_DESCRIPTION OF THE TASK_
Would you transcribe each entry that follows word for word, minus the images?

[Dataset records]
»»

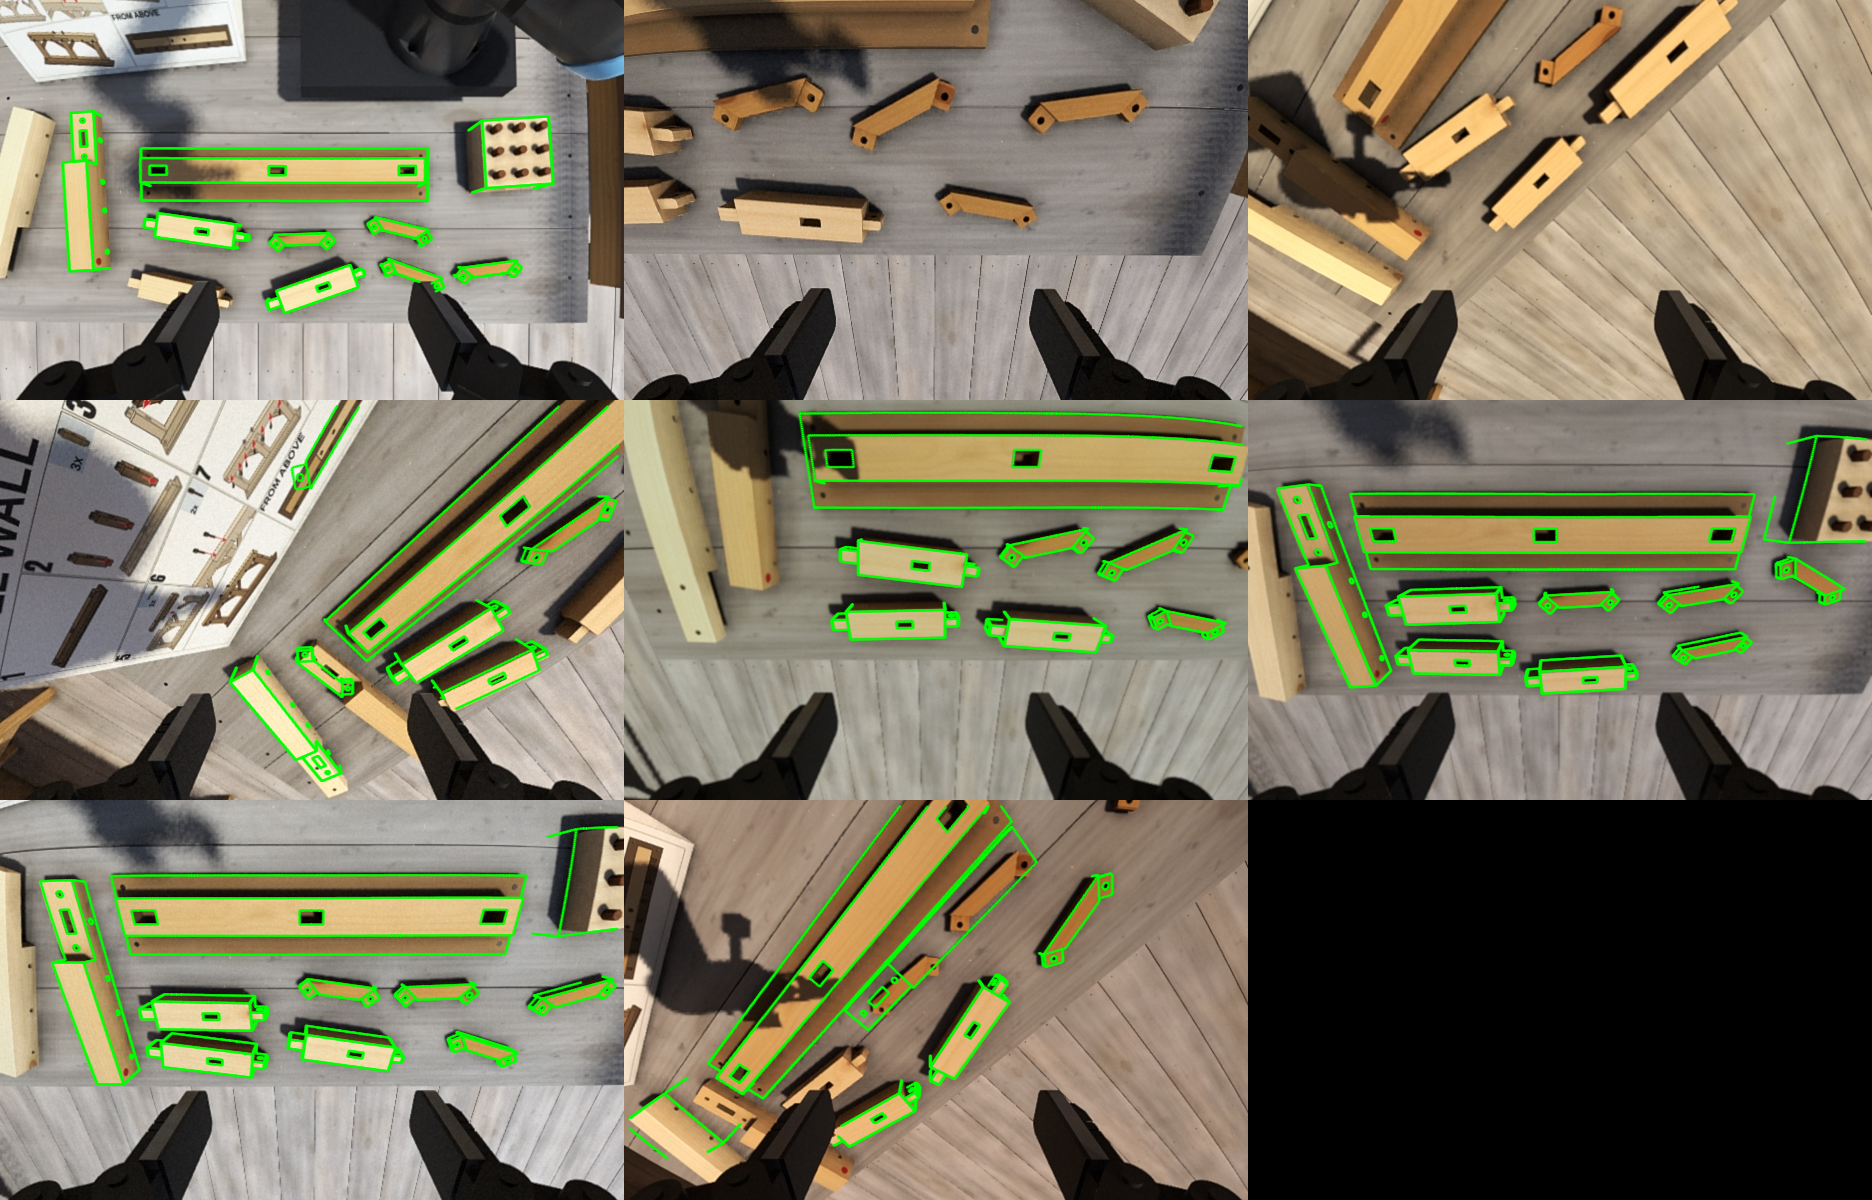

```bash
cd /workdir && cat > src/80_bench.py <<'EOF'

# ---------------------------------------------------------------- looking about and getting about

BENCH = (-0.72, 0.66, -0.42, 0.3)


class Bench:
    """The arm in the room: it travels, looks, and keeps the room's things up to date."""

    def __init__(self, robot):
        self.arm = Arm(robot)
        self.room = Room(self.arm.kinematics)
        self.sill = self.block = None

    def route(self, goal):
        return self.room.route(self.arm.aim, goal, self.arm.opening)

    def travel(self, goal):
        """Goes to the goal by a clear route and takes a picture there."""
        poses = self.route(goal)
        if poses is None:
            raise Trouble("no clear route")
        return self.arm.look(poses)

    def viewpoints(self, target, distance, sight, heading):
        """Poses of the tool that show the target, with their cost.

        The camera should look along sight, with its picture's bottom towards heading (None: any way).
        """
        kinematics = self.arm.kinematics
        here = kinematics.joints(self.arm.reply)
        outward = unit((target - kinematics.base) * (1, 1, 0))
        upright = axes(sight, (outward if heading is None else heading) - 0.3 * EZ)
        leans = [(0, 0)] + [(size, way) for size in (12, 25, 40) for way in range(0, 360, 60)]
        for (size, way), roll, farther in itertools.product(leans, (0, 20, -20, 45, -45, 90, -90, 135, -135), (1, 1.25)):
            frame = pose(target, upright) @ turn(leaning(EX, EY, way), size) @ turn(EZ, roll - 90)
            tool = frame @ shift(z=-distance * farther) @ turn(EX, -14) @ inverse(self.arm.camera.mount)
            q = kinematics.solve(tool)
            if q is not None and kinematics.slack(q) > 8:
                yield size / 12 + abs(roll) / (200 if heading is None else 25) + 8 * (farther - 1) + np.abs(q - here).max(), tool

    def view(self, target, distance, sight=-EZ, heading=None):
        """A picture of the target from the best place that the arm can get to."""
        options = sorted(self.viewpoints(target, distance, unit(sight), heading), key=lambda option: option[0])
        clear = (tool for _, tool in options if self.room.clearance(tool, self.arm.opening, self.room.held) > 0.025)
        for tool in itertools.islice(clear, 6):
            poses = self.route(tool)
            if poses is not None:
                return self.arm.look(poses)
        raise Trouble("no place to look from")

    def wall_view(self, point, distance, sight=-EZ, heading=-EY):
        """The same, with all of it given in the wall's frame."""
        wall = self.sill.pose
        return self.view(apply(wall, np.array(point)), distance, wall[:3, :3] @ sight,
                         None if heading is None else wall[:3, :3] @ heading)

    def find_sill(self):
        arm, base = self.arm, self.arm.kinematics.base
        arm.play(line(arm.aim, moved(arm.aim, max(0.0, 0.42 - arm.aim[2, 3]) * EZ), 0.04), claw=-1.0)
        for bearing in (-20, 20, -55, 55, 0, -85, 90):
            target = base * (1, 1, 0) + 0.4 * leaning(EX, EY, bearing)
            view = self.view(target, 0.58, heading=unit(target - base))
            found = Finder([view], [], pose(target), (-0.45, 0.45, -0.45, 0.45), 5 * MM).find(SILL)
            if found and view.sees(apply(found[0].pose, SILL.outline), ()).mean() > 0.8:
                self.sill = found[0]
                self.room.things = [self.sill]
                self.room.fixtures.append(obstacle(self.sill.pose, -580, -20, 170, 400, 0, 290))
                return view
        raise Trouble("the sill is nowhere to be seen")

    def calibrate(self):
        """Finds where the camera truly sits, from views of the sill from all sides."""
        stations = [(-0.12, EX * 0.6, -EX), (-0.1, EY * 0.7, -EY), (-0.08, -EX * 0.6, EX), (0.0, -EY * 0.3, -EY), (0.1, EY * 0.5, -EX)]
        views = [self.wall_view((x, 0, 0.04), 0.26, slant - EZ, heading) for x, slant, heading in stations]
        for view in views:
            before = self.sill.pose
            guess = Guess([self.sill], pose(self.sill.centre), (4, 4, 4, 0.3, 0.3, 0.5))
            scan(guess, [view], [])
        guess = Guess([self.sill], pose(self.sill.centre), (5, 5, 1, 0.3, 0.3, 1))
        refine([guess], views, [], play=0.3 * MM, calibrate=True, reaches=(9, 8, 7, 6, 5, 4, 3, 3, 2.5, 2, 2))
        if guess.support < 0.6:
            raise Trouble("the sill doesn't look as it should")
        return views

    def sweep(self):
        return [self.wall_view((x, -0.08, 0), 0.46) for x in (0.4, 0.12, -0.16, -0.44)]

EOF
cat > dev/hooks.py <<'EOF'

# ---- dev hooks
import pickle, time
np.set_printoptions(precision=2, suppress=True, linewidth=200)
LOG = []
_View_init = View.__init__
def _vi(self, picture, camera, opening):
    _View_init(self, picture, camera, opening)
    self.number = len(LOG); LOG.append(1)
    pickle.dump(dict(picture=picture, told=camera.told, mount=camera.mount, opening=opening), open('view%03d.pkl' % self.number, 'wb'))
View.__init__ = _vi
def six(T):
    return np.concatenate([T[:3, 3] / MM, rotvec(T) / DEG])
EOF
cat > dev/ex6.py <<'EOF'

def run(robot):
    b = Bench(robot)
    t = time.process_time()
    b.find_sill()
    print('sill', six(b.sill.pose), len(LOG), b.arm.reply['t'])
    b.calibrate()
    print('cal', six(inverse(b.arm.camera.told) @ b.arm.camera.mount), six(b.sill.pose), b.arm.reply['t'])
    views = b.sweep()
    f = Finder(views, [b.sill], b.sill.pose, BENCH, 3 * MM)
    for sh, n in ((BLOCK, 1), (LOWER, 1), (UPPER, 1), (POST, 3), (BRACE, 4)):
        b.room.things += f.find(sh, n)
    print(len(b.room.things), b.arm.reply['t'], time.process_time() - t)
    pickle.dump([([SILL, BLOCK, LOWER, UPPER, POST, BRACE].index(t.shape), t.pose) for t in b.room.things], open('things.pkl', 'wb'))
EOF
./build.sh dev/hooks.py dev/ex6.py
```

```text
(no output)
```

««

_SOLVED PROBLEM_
```bash
cd /workdir && cat > src/80_bench.py <<'EOF'

# ---------------------------------------------------------------- looking about and getting about

BENCH = (-0.72, 0.66, -0.42, 0.3)


class Bench:
    """The arm in the room: it travels, looks, and keeps the room's things up to date."""

    def __init__(self, robot):
        self.arm = Arm(robot)
        self.room = Room(self.arm.kinematics)
        self.sill = self.block = None

    def route(self, goal):
        return self.room.route(self.arm.aim, goal, self.arm.opening)

    def travel(self, goal):
        """Goes to the goal by a clear route and takes a picture there."""
        poses = self.route(goal)
        if poses is None:
            raise Trouble("no clear route")
        return self.arm.look(poses)

    def viewpoints(self, target, distance, sight, heading):
        """Poses of the tool that show the target, with their cost.

        The camera should look along sight, with its picture's bottom towards heading (None: any way).
        """
        kinematics = self.arm.kinematics
        here = kinematics.joints(self.arm.reply)
        outward = unit((target - kinematics.base) * (1, 1, 0))
        upright = axes(sight, (outward if heading is None else heading) - 0.3 * EZ)
        leans = [(0, 0)] + [(size, way) for size in (12, 25, 40) for way in range(0, 360, 60)]
        for (size, way), roll, farther in itertools.product(leans, (0, 20, -20, 45, -45, 90, -90, 135, -135), (1, 1.25)):
            frame = pose(target, upright) @ turn(leaning(EX, EY, way), size) @ turn(EZ, roll - 90)
            tool = frame @ shift(z=-distance * farther) @ turn(EX, -14) @ inverse(self.arm.camera.mount)
            q = kinematics.solve(tool)
            if q is not None and kinematics.slack(q) > 8:
                yield size / 12 + abs(roll) / (200 if heading is None else 25) + 8 * (farther - 1) + np.abs(q - here).max(), tool

    def view(self, target, distance, sight=-EZ, heading=None):
        """A picture of the target from the best place that the arm can get to."""
        options = sorted(self.viewpoints(target, distance, unit(sight), heading), key=lambda option: option[0])
        clear = (tool for _, tool in options if self.room.clearance(tool, self.arm.opening, self.room.held) > 0.025)
        for tool in itertools.islice(clear, 6):
            poses = self.route(tool)
            if poses is not None:
                return self.arm.look(poses)
        raise Trouble("no place to look from")

    def wall_view(self, point, distance, sight=-EZ, heading=-EY):
        """The same, with all of it given in the wall's frame."""
        wall = self.sill.pose
        return self.view(apply(wall, np.array(point)), distance, wall[:3, :3] @ sight,
                         None if heading is None else wall[:3, :3] @ heading)

    def find_sill(self):
        arm, base = self.arm, self.arm.kinematics.base
        arm.play(line(arm.aim, moved(arm.aim, max(0.0, 0.42 - arm.aim[2, 3]) * EZ), 0.04), claw=-1.0)
        for bearing in (-20, 20, -55, 55, 0, -85, 90):
            target = base * (1, 1, 0) + 0.4 * leaning(EX, EY, bearing)
            view = self.view(target, 0.58, heading=unit(target - base))
            found = Finder([view], [], pose(target), (-0.45, 0.45, -0.45, 0.45), 5 * MM).find(SILL)
            if found and view.sees(apply(found[0].pose, SILL.outline), ()).mean() > 0.8:
                self.sill = found[0]
                self.room.things = [self.sill]
                self.room.fixtures.append(obstacle(self.sill.pose, -580, -20, 170, 400, 0, 290))
                return view
        raise Trouble("the sill is nowhere to be seen")

    def calibrate(self):
        """Finds where the camera truly sits, from views of the sill from all sides."""
        stations = [(-0.12, EX * 0.6, -EX), (-0.1, EY * 0.7, -EY), (-0.08, -EX * 0.6, EX), (0.0, -EY * 0.3, -EY), (0.1, EY * 0.5, -EX)]
        views = [self.wall_view((x, 0, 0.04), 0.26, slant - EZ, heading) for x, slant, heading in stations]
        for view in views:
            before = self.sill.pose
            guess = Guess([self.sill], pose(self.sill.centre), (4, 4, 4, 0.3, 0.3, 0.5))
            scan(guess, [view], [])
        guess = Guess([self.sill], pose(self.sill.centre), (5, 5, 1, 0.3, 0.3, 1))
        refine([guess], views, [], play=0.3 * MM, calibrate=True, reaches=(9, 8, 7, 6, 5, 4, 3, 3, 2.5, 2, 2))
        if guess.support < 0.6:
            raise Trouble("the sill doesn't look as it should")
        return views

    def sweep(self):
        return [self.wall_view((x, -0.08, 0), 0.46) for x in (0.4, 0.12, -0.16, -0.44)]

EOF
cat > dev/hooks.py <<'EOF'

# ---- dev hooks
import pickle, time
np.set_printoptions(precision=2, suppress=True, linewidth=200)
LOG = []
_View_init = View.__init__
def _vi(self, picture, camera, opening):
    _View_init(self, picture, camera, opening)
    self.number = len(LOG); LOG.append(1)
    pickle.dump(dict(picture=picture, told=camera.told, mount=camera.mount, opening=opening), open('view%03d.pkl' % self.number, 'wb'))
View.__init__ = _vi
def six(T):
    return np.concatenate([T[:3, 3] / MM, rotvec(T) / DEG])
EOF
cat > dev/ex6.py <<'EOF'

def run(robot):
    b = Bench(robot)
    t = time.process_time()
    b.find_sill()
    print('sill', six(b.sill.pose), len(LOG), b.arm.reply['t'])
    b.calibrate()
    print('cal', six(inverse(b.arm.camera.told) @ b.arm.camera.mount), six(b.sill.pose), b.arm.reply['t'])
    views = b.sweep()
    f = Finder(views, [b.sill], b.sill.pose, BENCH, 3 * MM)
    for sh, n in ((BLOCK, 1), (LOWER, 1), (UPPER, 1), (POST, 3), (BRACE, 4)):
        b.room.things += f.find(sh, n)
    print(len(b.room.things), b.arm.reply['t'], time.process_time() - t)
    pickle.dump([([SILL, BLOCK, LOWER, UPPER, POST, BRACE].index(t.shape), t.pose) for t in b.room.things], open('things.pkl', 'wb'))
EOF
./build.sh dev/hooks.py dev/ex6.py
```

```text
(no output)
```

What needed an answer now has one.